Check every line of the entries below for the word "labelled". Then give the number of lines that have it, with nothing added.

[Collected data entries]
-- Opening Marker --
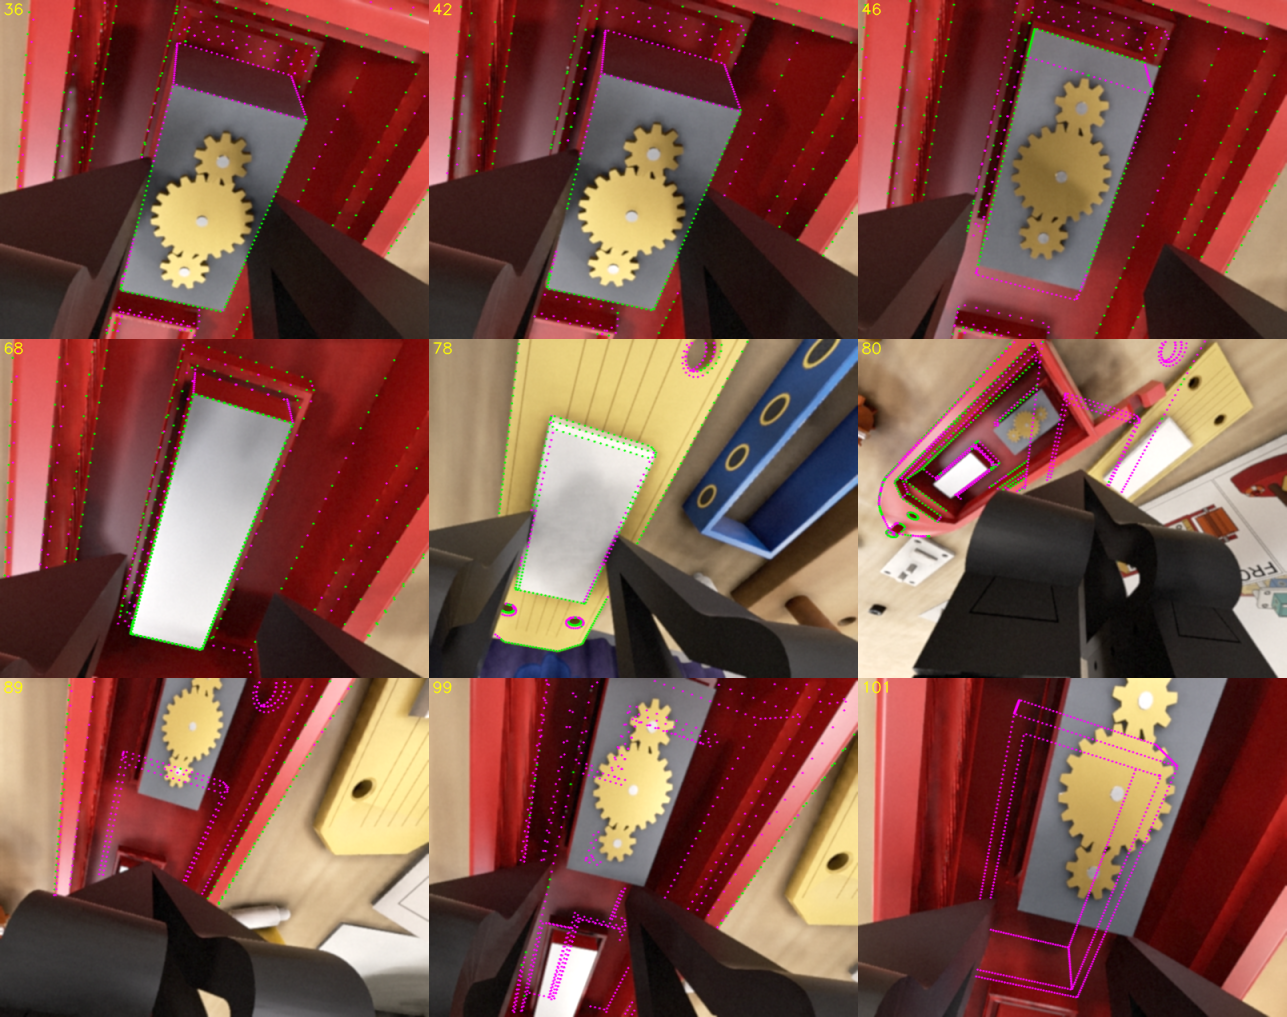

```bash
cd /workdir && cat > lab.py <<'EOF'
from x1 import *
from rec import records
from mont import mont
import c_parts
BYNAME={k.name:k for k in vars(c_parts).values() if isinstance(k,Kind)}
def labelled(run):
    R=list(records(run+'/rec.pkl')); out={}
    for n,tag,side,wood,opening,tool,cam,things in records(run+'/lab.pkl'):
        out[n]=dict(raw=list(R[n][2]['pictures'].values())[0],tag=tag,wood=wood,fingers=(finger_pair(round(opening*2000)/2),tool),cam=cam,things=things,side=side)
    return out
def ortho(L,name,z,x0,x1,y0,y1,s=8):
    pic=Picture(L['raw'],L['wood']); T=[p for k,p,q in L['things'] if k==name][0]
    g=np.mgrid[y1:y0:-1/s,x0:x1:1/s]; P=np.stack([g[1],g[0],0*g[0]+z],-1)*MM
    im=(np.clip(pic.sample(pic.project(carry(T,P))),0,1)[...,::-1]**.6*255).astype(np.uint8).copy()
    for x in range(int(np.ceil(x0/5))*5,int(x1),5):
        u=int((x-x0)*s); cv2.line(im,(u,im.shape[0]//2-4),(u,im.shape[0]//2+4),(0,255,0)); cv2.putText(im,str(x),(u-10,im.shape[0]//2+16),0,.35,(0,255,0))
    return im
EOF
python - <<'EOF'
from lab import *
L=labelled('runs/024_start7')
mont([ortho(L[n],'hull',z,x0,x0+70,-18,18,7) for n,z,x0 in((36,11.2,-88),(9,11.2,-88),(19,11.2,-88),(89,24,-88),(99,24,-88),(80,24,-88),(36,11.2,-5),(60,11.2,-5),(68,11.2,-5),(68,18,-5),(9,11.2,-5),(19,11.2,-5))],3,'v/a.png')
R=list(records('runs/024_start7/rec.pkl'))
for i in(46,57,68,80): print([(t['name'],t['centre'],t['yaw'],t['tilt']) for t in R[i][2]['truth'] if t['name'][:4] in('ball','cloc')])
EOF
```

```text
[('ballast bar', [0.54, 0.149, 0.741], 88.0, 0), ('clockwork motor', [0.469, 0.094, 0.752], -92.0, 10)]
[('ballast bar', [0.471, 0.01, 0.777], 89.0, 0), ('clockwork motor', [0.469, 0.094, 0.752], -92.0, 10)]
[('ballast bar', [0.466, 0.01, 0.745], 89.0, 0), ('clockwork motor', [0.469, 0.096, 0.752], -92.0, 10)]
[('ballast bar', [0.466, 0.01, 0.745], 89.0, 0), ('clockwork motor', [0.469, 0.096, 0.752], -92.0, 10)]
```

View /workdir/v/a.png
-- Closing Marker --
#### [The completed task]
2